Beitragvon Marieke » 09.09.2018, 14:21

Hallo

Ich habe deine Beiträge vefolgt. Und hoffe sehr, dass es eine akzeptable Lösung für Dich geben wird! Unsere OP Termine waren letztes Jahr nahe beieinander.
Meine Probleme sind bei weitem nicht mit deinen zu vergleichen. Daher kann ich zu den meisten Dingen nichts Konstruktives beitragen. Jedoch kenne ich das Problem mit den trockenen Augen. Auch dieses Phänomen, dass die Sicht kurze Momente nach dem Tropfen sich enorm verbesserte.
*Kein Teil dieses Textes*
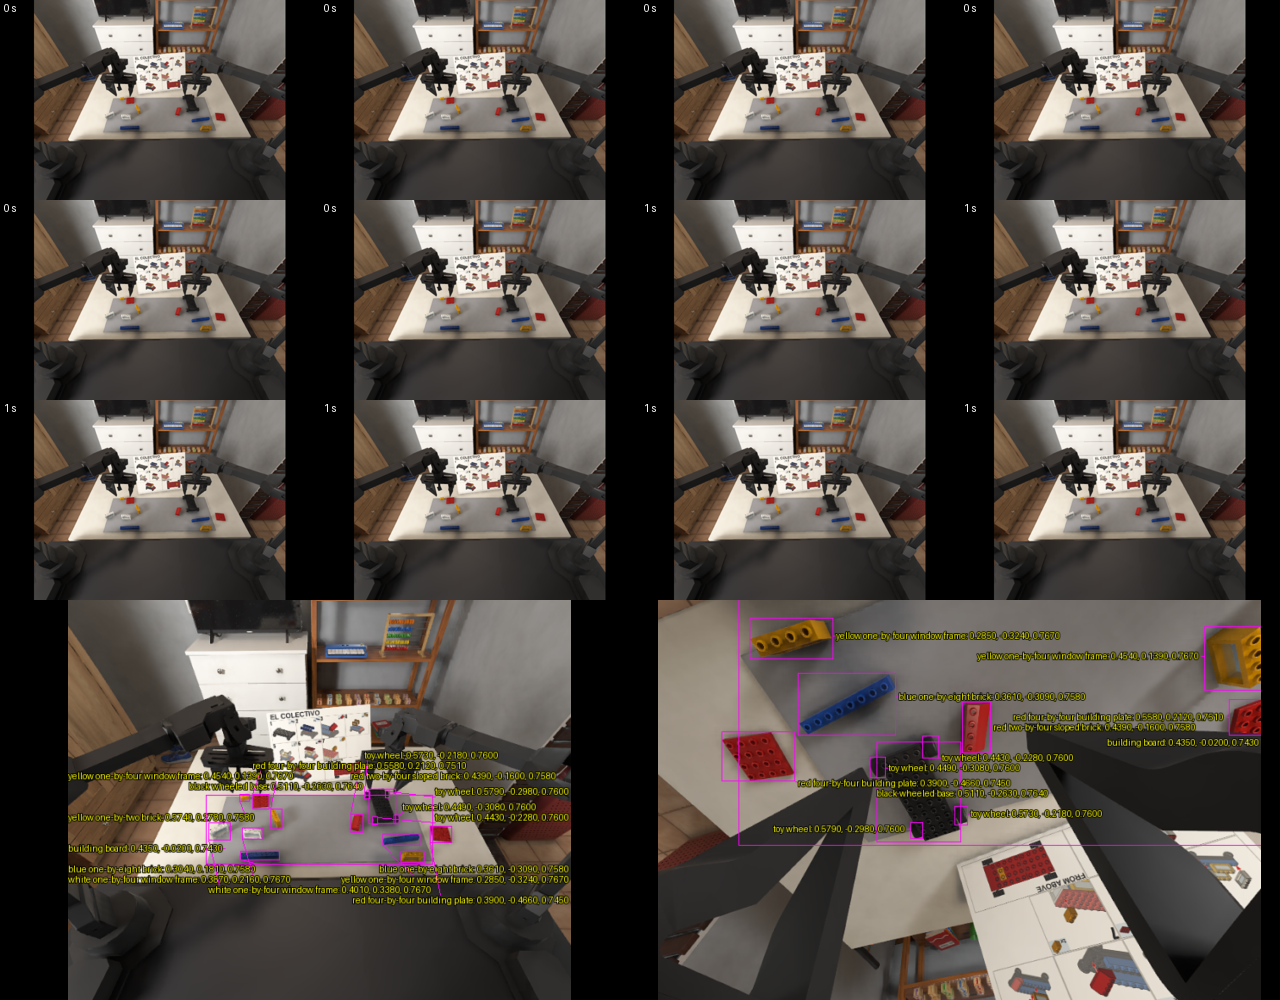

Bei mir war die Aufrisszeit und der Schirmertest auffällig. Gefühlt haben meine Augen keine/kaum eigene Tränenflüssigkeit produziert. Ich bekam Punctum Plugs. Einige Zeit später normalisierte sich der natürliche Tränenfilm und die Sicht ist seitdem gut.
Auch hatte ich eine ReLex Smile und habe mit derartigen Problemen über viele Monate nicht gerechnet. Auch die versprochenen Unterlagen erhielt ich bis heute nicht....
Ich hoffe es ergeht Dir wie mir, dass sich doch noch etwas bessert und es für Dich erträglich wird.